According to the Alleasing Equipment Demand Index, 15 out of 20 industries across Australia are either growing or intending to grow during Q2 2017.
Nearly one-third of businesses nationally (30.6%) plan to increase their asset base during the June quarter compared to 25.6% from the previous index.
A greater proportion of businesses in Western Australia plan to increase their asset base, rising from 14% in Q1 2017 to 25.9% for Q2.
Queensland is also positive, with predicted demand doubling from 16.5% to 31.4%, although responses were collected before the industry was affected by Cyclone Debbie, which is likely to show in the Q3 index.
Businesses in South Australia and the Northern Territory were the least positive, with a below average 23.2% planning asset acquisitions, suggesting that the energy crisis in South Australia may have played a role in dulling sentiment.
New South Wales and the Australian Capital Territory continue to deliver the most positive response, with 33.8% planning an increase in assets.
The index reports that with economic growth in New South Wales at 3.5%, this appears to have had a positive effect on businesses in the state.
In Victoria and Tasmania, a lower 29.4% of businesses are forecasting acquisitions, down from 31.3% in the previous round.
Daniel Blizzard, chief executive of Alleasing, said: “The improved results in both Western Australia and Queensland [are] a key factor in the national average for the index moving up by 5%.

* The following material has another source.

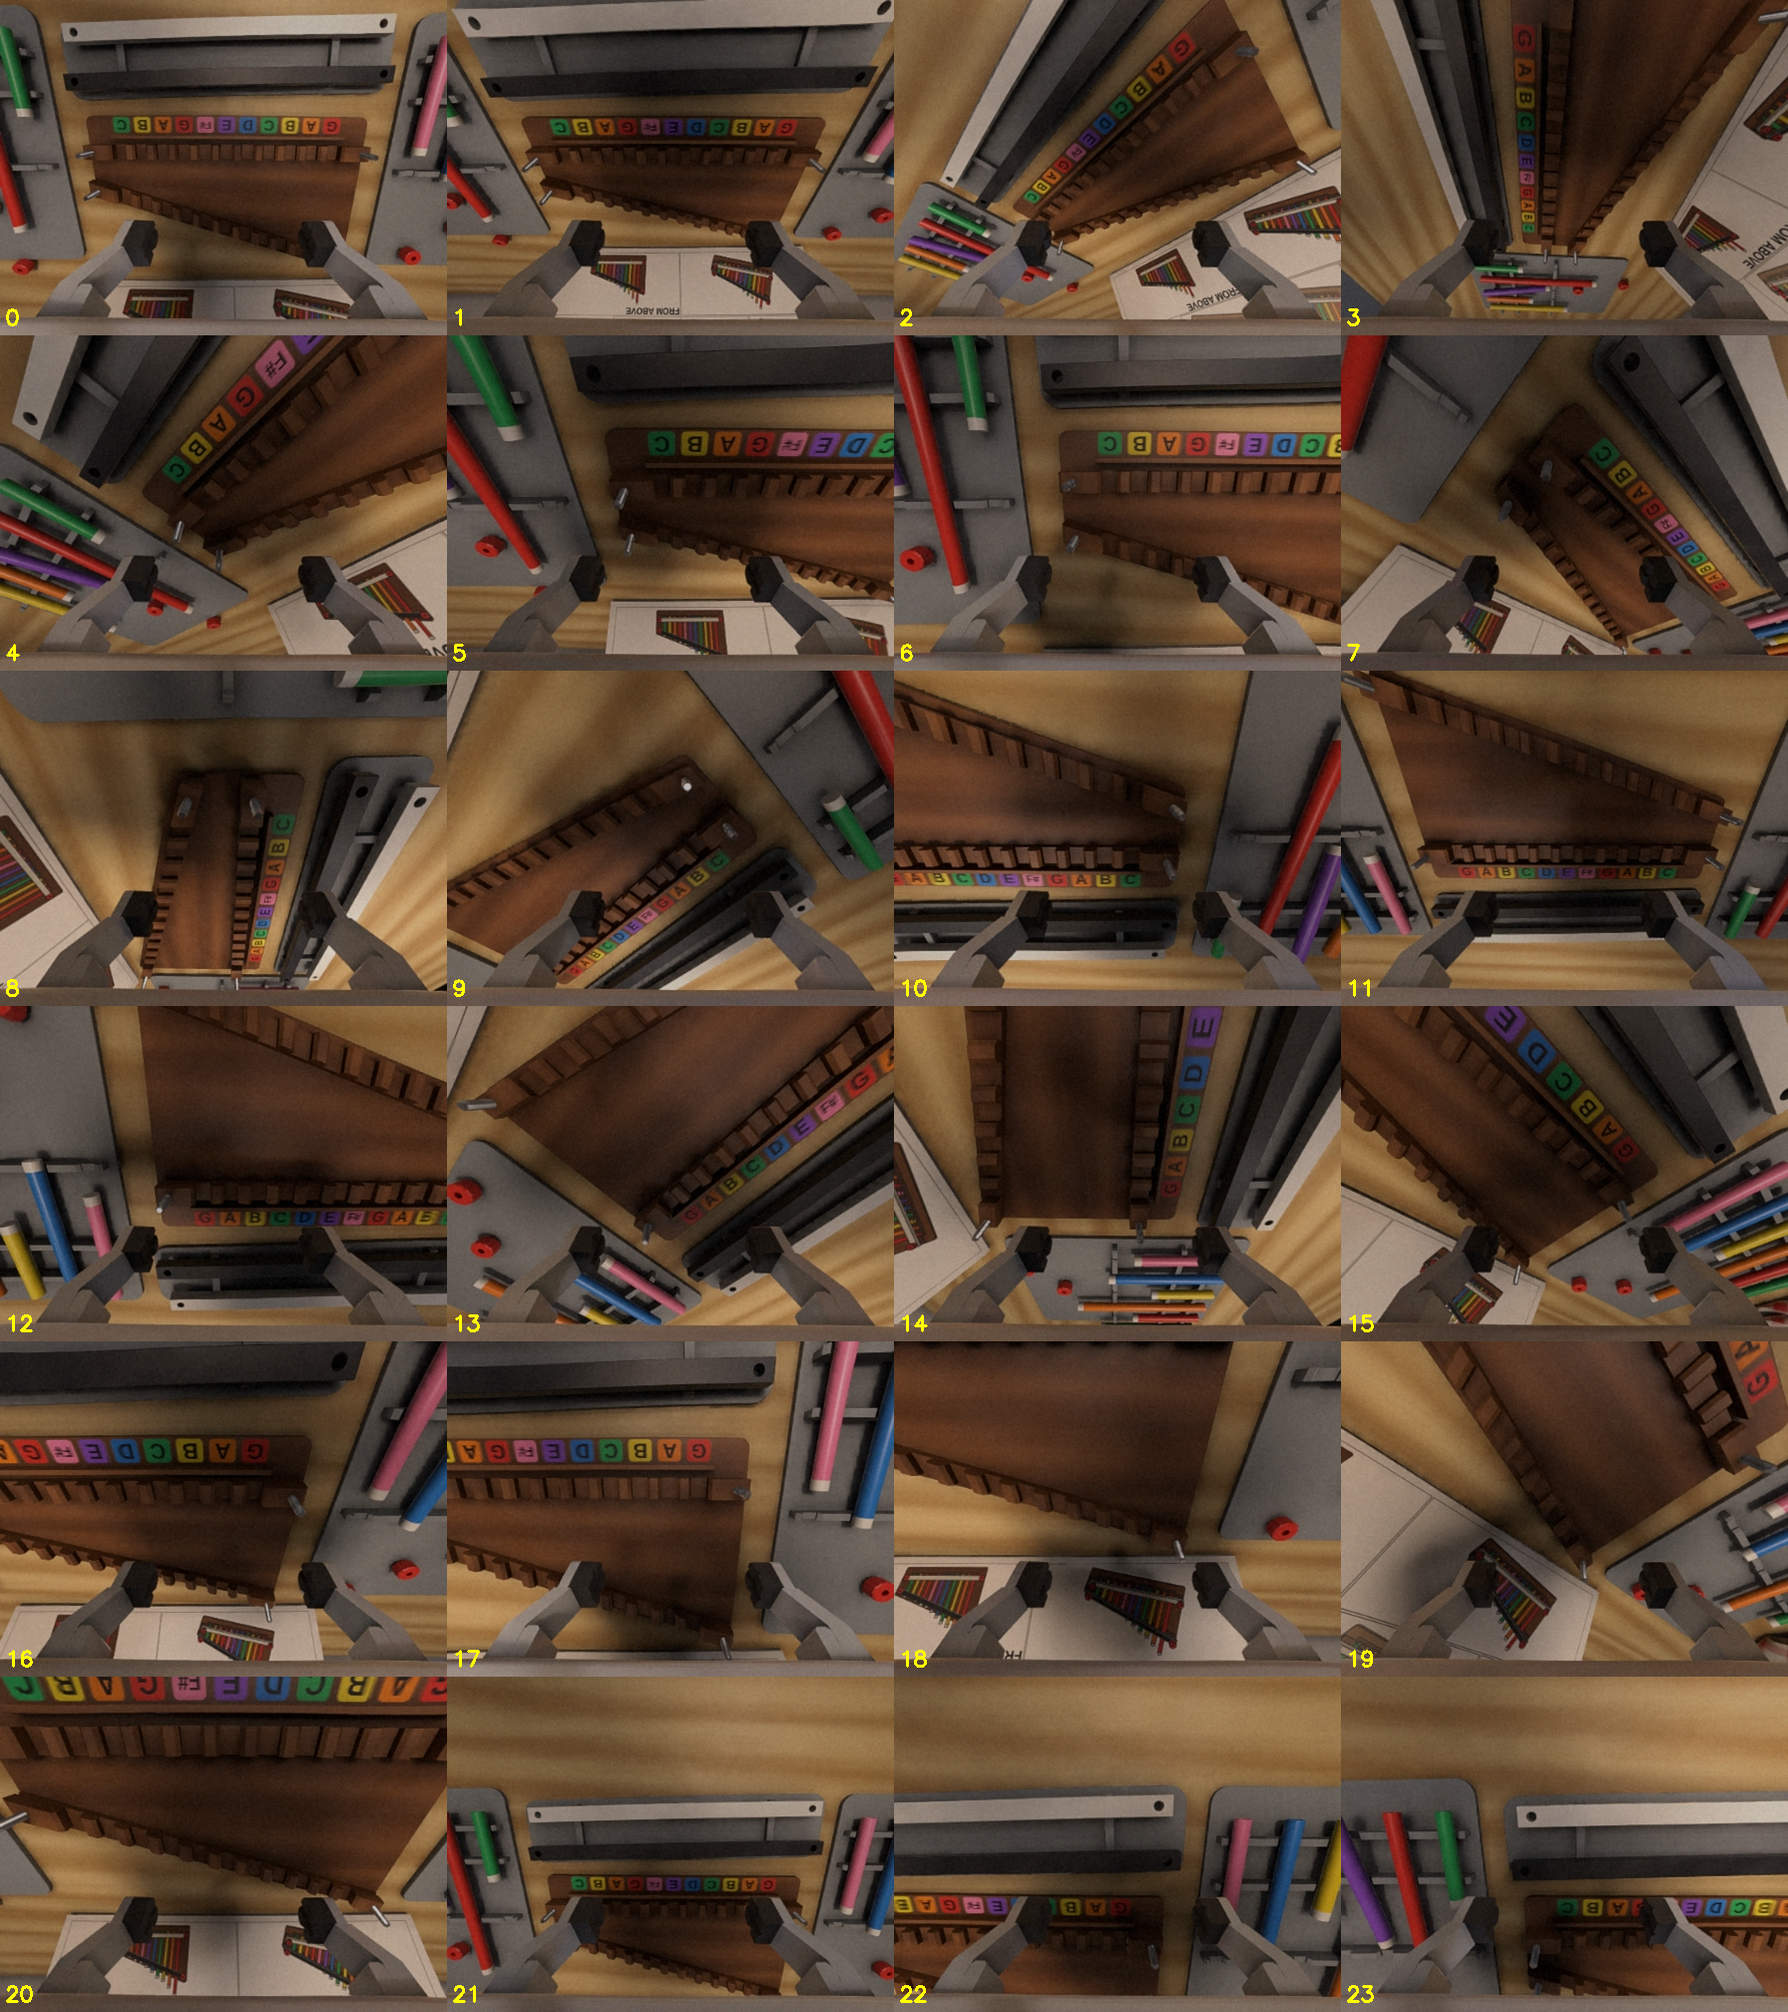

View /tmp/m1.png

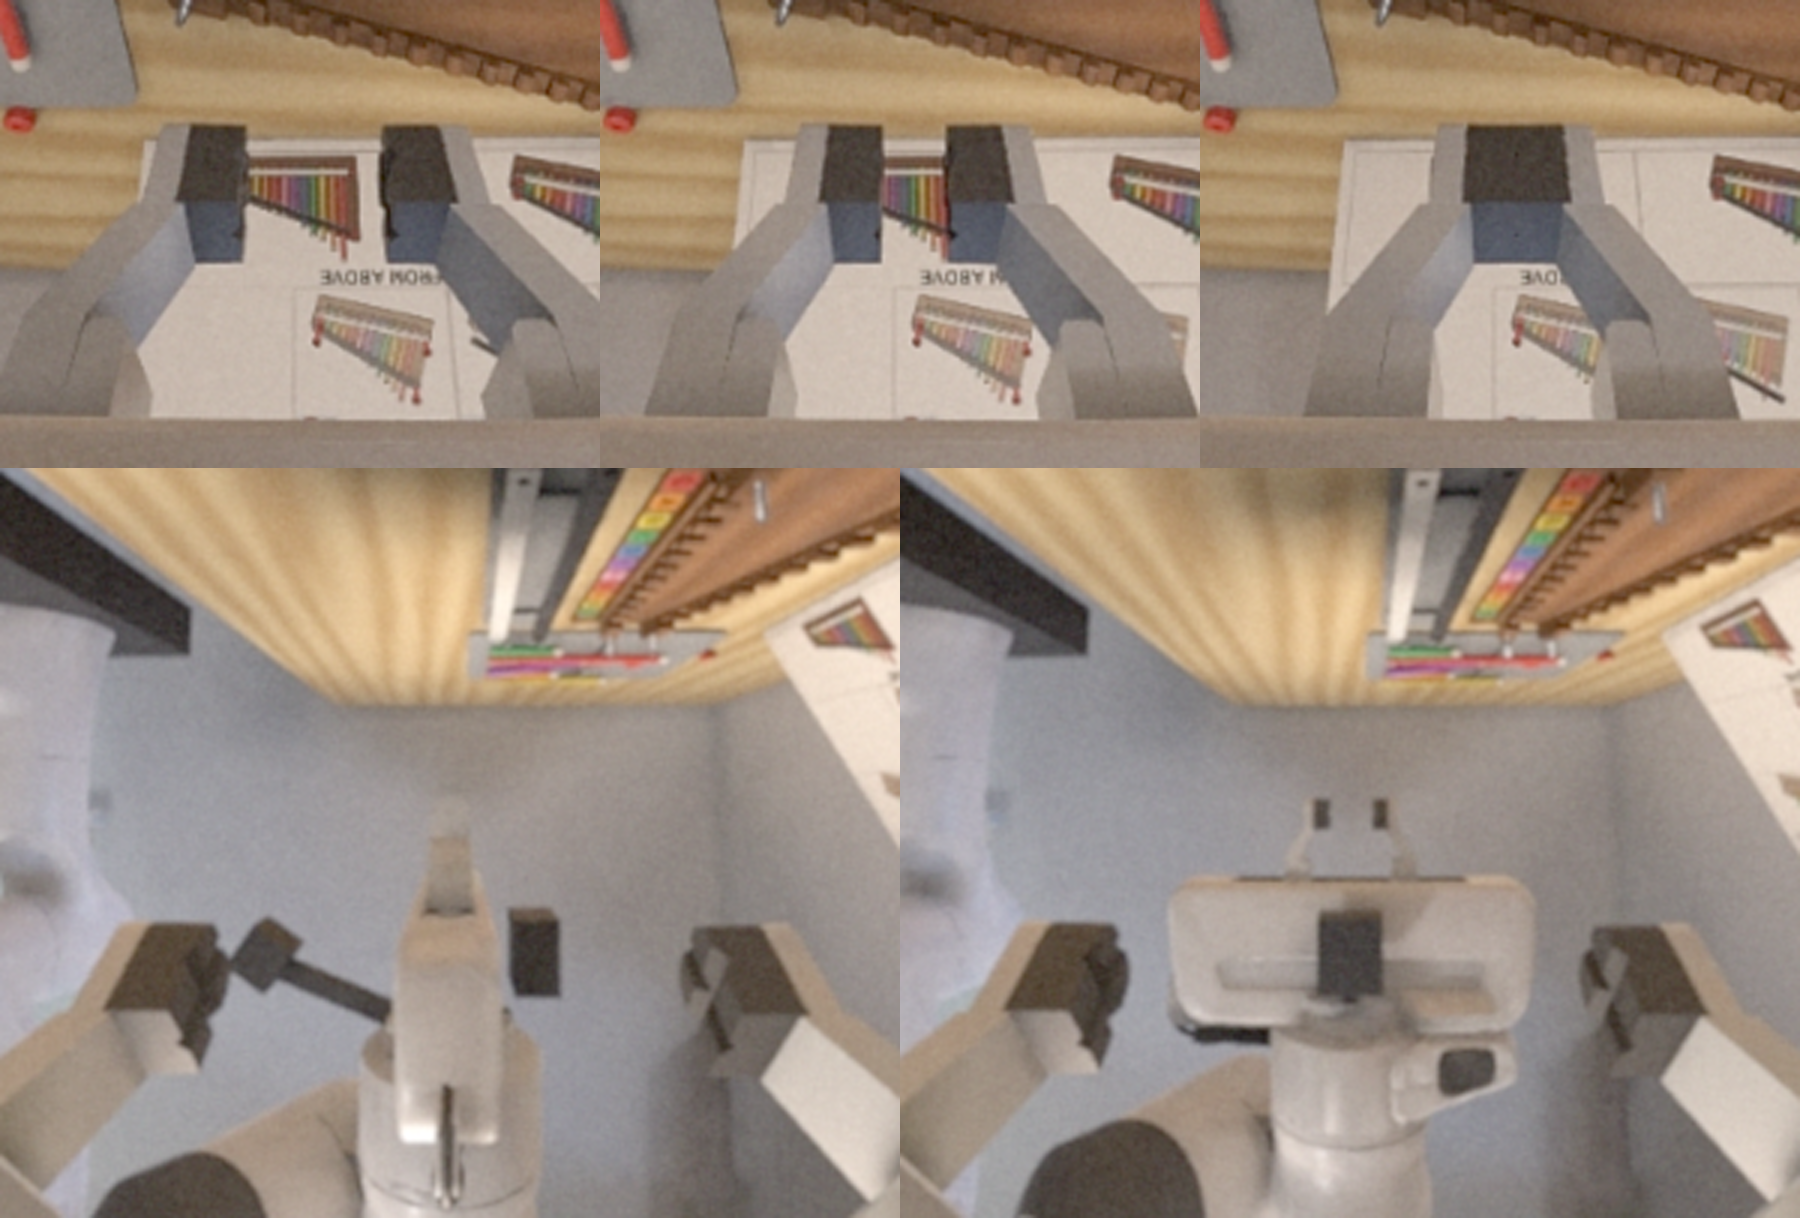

“The resurgence in commodity prices in the second half of last year is now starting to impact sentiment and this in turn is flowing through to plans to acquire assets and drive growth. We are clearly seeing businesses in the mining services industry regaining confidence.
“Although the number of firms intending to increase their asset base is below the national average, it has jumped 7% from the previous quarter.”
According to the Australian Bureau of Statistics, Australian businesses are forecast to spend around AUD$52 billion on plant and equipment in the 2017 financial year.
Index data suggests there is a clear bias towards outright purchase of this equipment, with respondents reporting that an average of just 25% of their current asset base is leased or otherwise financed.
These figures suggest that of the assets acquired this financial year, AUD$40 billion, or around 2.5% of GDP, will be purchased outright, while AUD$12 billion will be financed.
Further highlighting the bias towards outright ownership of assets, four in 10 respondents use their own equity to fund asset purchases. The figure was higher for smaller businesses, at 45% for SMEs and 37% for upper corporates.
Blizzard added: “Not all of the AUD$40 billion businesses will spend on buying assets this year could be financed, but if a portion of these funds were freed up for growth via the use of alternative capital, we could see a significant impact on individual businesses and the broader economy.”